Facebook’s related articles feature
Encouraging contextual exploration and serendipity is useful, but it doesn’t mean that what users are discovering necessarily embeds satisfactorily with their beliefs, identity, and their associative group.
Therefore, a credibility framework can be enhanced by nudging users to explore content through the provision that other people like them are also looking outside of a single information source. No one wants to feel as though they are less knowledgeable or competent than others, so messages noting that others are looking at related content could prove valuable.
Here’s a quick wireframe of how social proof and contextual articles could work together:
Including related content and articles can “nudge” users to explore more information. Mockup by Vikram Singh.
A story is rarely presented without a social layer, given that news is already filtered and editorialised by friends and people you follow. Accordingly, this approach embeds well with a user’s experience.
Misinformation thrives on ignorance and a lack of context. As such, we want users to be able to understand the broader picture of a news story, but without overloading them or categorically shutting down their political perspective, so that they can better navigate away from misinformation.
For example, take a look at a new site entitled “Kialo”, which hosts debates by topic. Each topic has arguments for and against, with each of these arguments containing sub-arguments for and against the arguments (and so on, deeper into specific sub-arguments). Each argument and sub-argument is voted on.

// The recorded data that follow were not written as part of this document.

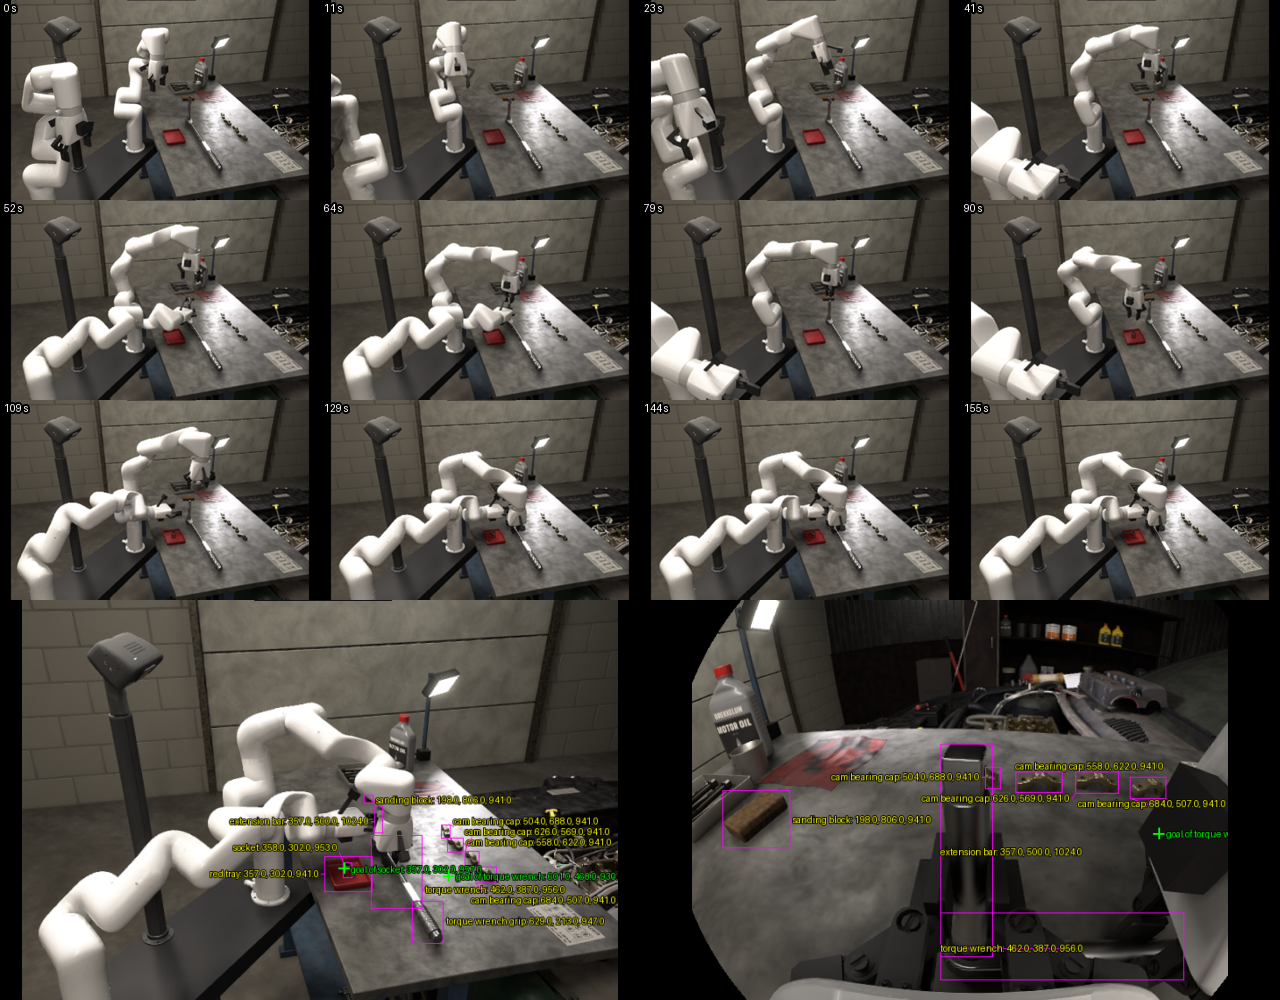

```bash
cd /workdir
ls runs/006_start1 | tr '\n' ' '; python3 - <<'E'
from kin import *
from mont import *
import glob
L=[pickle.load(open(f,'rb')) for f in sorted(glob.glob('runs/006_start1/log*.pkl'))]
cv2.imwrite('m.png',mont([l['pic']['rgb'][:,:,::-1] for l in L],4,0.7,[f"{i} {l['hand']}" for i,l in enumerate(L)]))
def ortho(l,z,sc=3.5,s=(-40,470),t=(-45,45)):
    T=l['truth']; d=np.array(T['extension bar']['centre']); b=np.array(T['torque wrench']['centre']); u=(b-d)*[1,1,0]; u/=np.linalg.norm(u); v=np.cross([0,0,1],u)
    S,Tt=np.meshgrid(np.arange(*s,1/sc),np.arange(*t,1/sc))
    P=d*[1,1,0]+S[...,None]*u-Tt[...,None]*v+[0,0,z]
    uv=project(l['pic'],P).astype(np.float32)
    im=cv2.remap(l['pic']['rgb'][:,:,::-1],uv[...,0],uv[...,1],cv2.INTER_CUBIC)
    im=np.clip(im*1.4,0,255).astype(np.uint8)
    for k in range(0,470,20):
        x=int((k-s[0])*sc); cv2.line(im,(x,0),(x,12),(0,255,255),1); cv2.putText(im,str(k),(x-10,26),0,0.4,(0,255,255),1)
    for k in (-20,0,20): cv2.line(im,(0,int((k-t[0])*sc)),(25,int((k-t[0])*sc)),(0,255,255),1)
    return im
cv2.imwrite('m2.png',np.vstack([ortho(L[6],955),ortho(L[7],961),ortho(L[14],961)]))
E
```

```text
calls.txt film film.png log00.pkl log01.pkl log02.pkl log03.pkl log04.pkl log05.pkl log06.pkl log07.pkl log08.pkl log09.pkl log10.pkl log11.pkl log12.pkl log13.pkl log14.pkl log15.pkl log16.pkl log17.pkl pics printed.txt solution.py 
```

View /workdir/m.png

Here’s how the topic (the grey box) of whether the US should pay reparations for slavery is structured, with arguments and sub arguments — green ‘for’ a orange ‘against’:
Kialo thus encourages users to navigate away from a single information source using a tree structure.
Users are able to explore the totality of a topic in a familiar format (most people are used to tree structures). In a validation framework, if we’re able to harness not only validity of content but also theme, something like this would be an exceptionally powerful way to fight misinformation.
Here’s a wireframe of how it might look:
A validation framework could include a variety of related articles on the same topic. Mockup by Vikram Singh.
Of course, this could get unwieldy and confusing to a user. This approach would likely need to be strictly limited to the amount of articles present, with only those of the highest credibility appearing. Primarily, this could act as a contextual element next to articles that have poor credibility ratings. In this way, you can work with with highly partisan users and their associative groups.
Users ‘in the wild’ consume news in ways that are unpredictable to the creators of news and the designers of news experiences. Our hubris leads us to imagine that we can control how people will use a system we create — but we can’t design particular a experience, we can only design for it.
The only real way to understand if solutions to misinformation are effective is to continually test them with real users and iterate on the solutions based on their feedback.
The Trust Project did some interviews to understand how people consume the news, and despite being fairly difficult to parse, their report has some good information. Unfortunately they committed the sin of letting users design the solutions rather than observing how users use the news, or watching how users use prototype solutions (get users to do, not tell):
The Trust Project’s Research Report
I’m not so clever to know I have all the answers to misinformation, but I do believe we are not thinking broadly enough. Solutions to misinformation thus far may only be effective towards people with high digital literacy and educational backgrounds, rather than to users/readers at large.
So I’d love to hear your opinions on how solutions to fake news can be better integrated into our daily experience, and your opinions on my suggested solutions. Ultimately, we’re all victims of misinformation, even if we aren’t consumers of it.